MAD magazine, le célèbre mensuel satirique américain, tire sa révérence après 67 années de parution. Fondé en 1952 il a révolutionné la scène de la BD made in USA, faite jusque là de séries populaires à succès et de Super Héros s’adressant majoritairement à un lectorat non adulte. Mad s’attaquait chaque mois à la culture américaine, aux médias, à la société de consommation, au cinéma et à la télé ainsi qu’aux publicités, symboles de l’American Way of Life. La satire visant plus la société que le monde politique. L’esprit de Mad était très humour juif new yorkais. Mad c’est une galerie de noms célèbres, des géants de la BD, scénaristes et dessinateurs, qui ont révolutionné le genre: Harvey Kurzman, Jack Davis, Will Elder, Mort Drucker, Al Jaffee, Wally Wood, Sergio Aragones, Don Martin,…Goscinny avait d’ailleurs travaillé quelque temps avec eux à New York avant de rejoindre Paris où il finit par diriger Pilote où il créa Astérix avec Uderzo.

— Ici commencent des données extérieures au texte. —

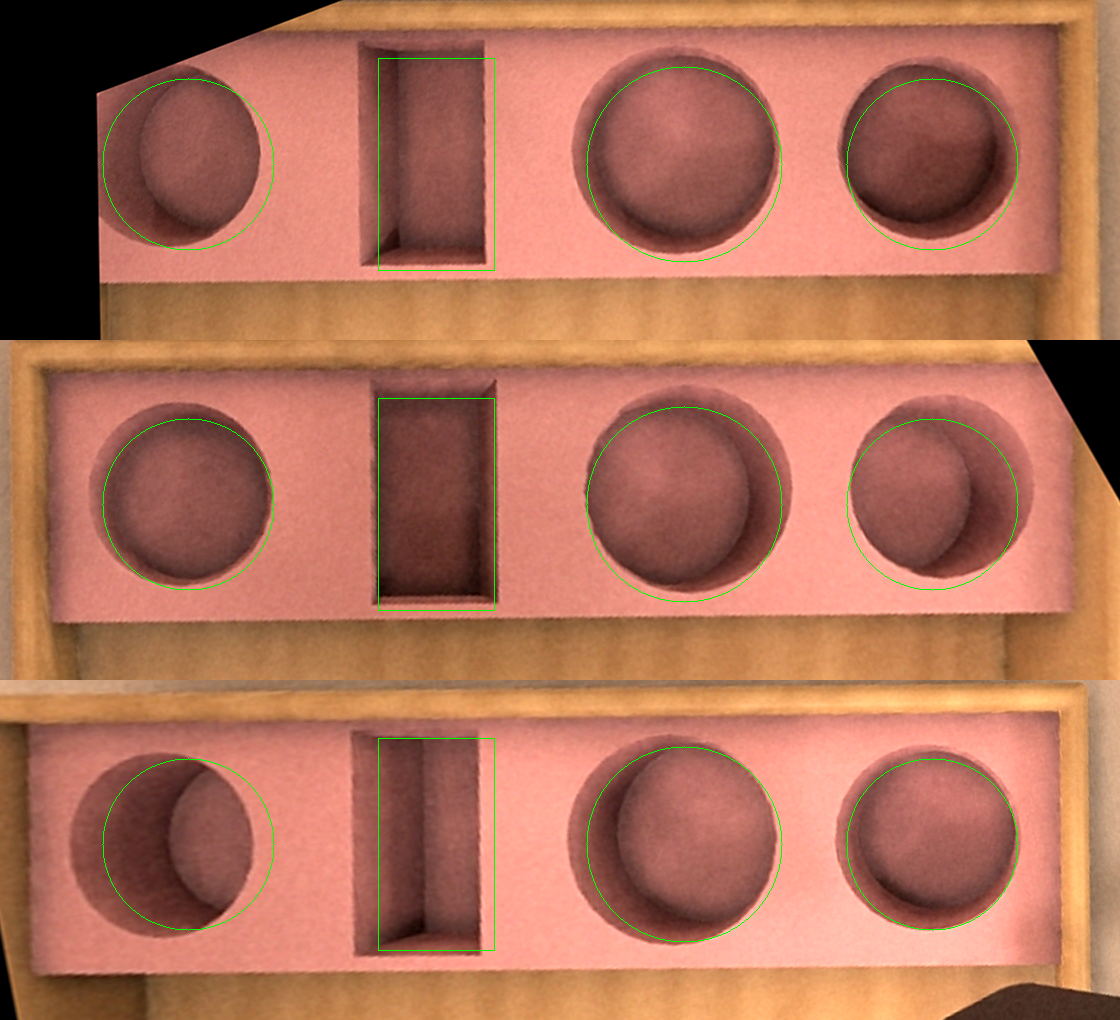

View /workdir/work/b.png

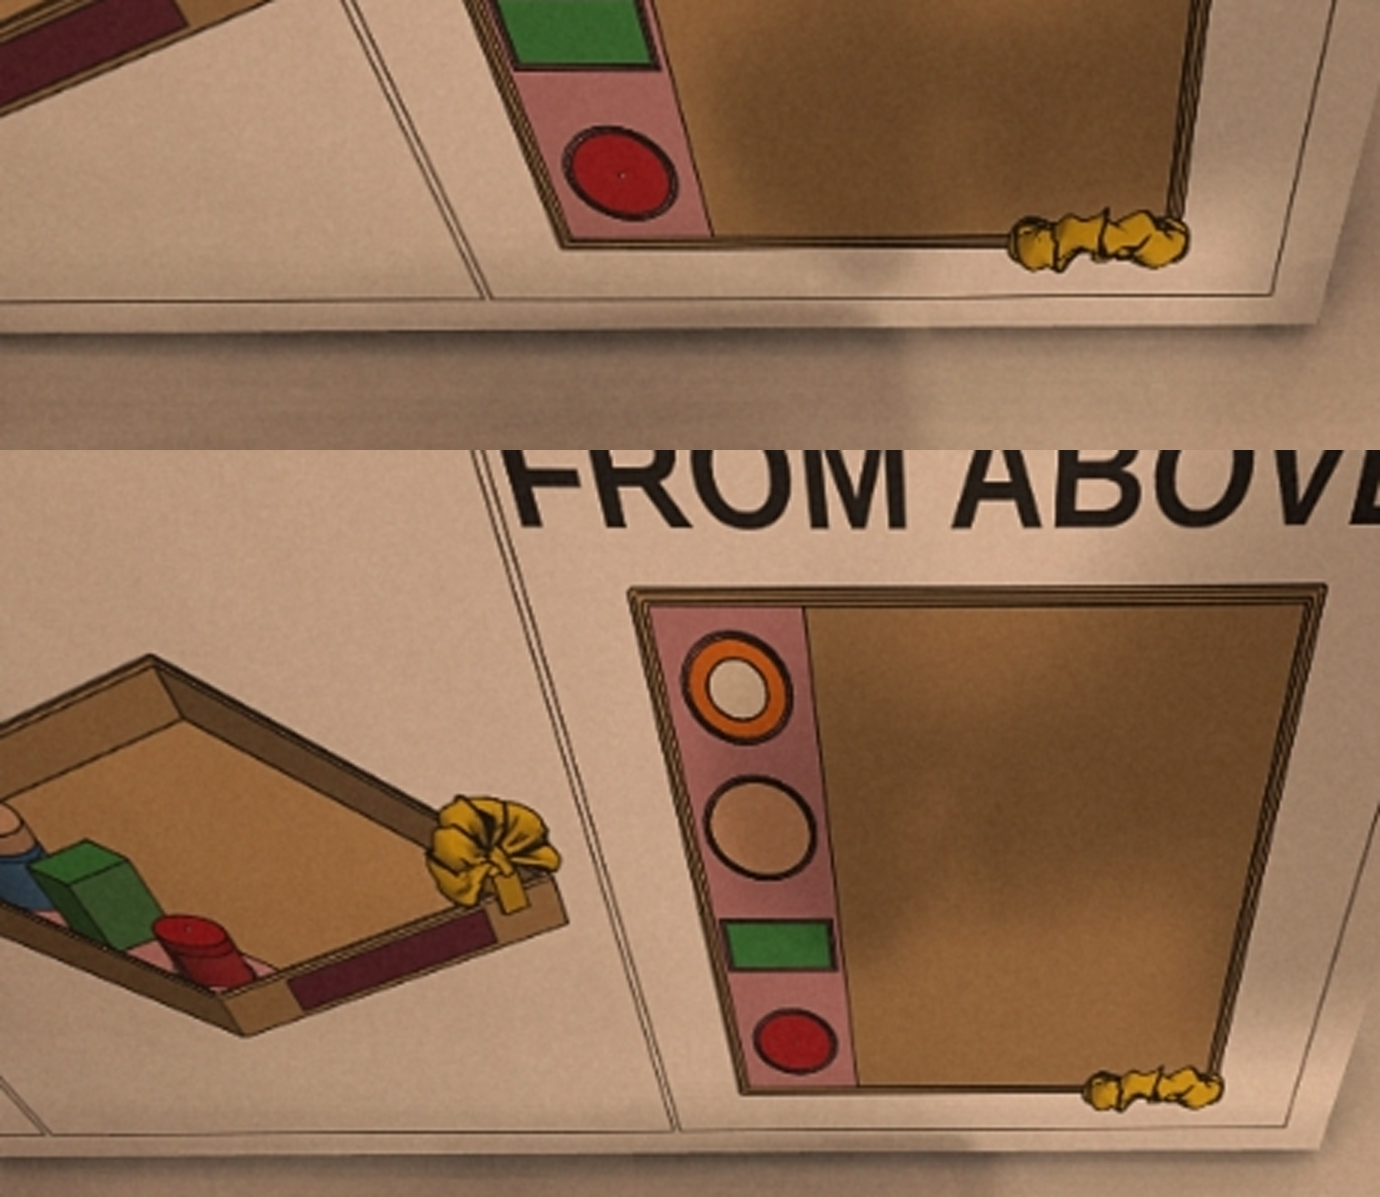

J’ai découvert Mad dans un kiosque à journaux de Tel Aviv lors des vacances de l’été 1969. En Belgique j’étais abonné à Pilote et mon libraire liégeois ne vendait pas Mad qui est rapidement devenu une de mes références aux côtés de mes artistes franco-belges préférés. Ce mélange de style a fortement marqué le mien qui était en gestation.
Un peu plus tard j’ai découvert que des artistes de Mad publiaient dans Playboy une bande dessinée satirico-érotique « Little Annie Fanny », ce qui fut pour moi un excellent prétexte pour l’acheter régulièrement. Little Annie Fanny était une bombe sexuelle blonde et naïve, stéréotype classique du cinéma hollywoodien, dont tous les hommes tentaient d’abuser. Une série qui passerait difficilement dans l’ère du #Metoo.
En 1994 en Israel, une version de Mad en hébreu sous la direction de Rutu Modan, est abandonnée au bout de dix mois. La bande dessinée n’étant pas encore suffisamment ancrée dans la culture locale. J’ai eu le plaisir de réaliser la couverture du numéro 1 où j’ai dessiné le héros de Mad, Alfred E.Newman, le rouquin aux dents écartées et aux oreilles décollées, en macho israélien des nineties.
Bye bye Mad!
07/06/2019 par Michel Kichka
bonjour monsieur Kichka,
un point de votre article me dérange énormément : l’hommage à la « culture » du viol à travers Little Anny Fanny. A l’ère du #MeToo comme vous dites, en France, les adolescentes victimes de viol sont dépeintes au mieux comme des naïves, au pire comme des nymphos qui réclament du sexe en termes crus sur les réseaux sociaux… leurs tortionnaires ne risquent plus que la correctionnelle, et font au maximum quelques mois de prison. La terreur et la honte sont encore et toujours réservées aux femmes, même si elles ont le courage de lancer des campagnes comme #MeToo.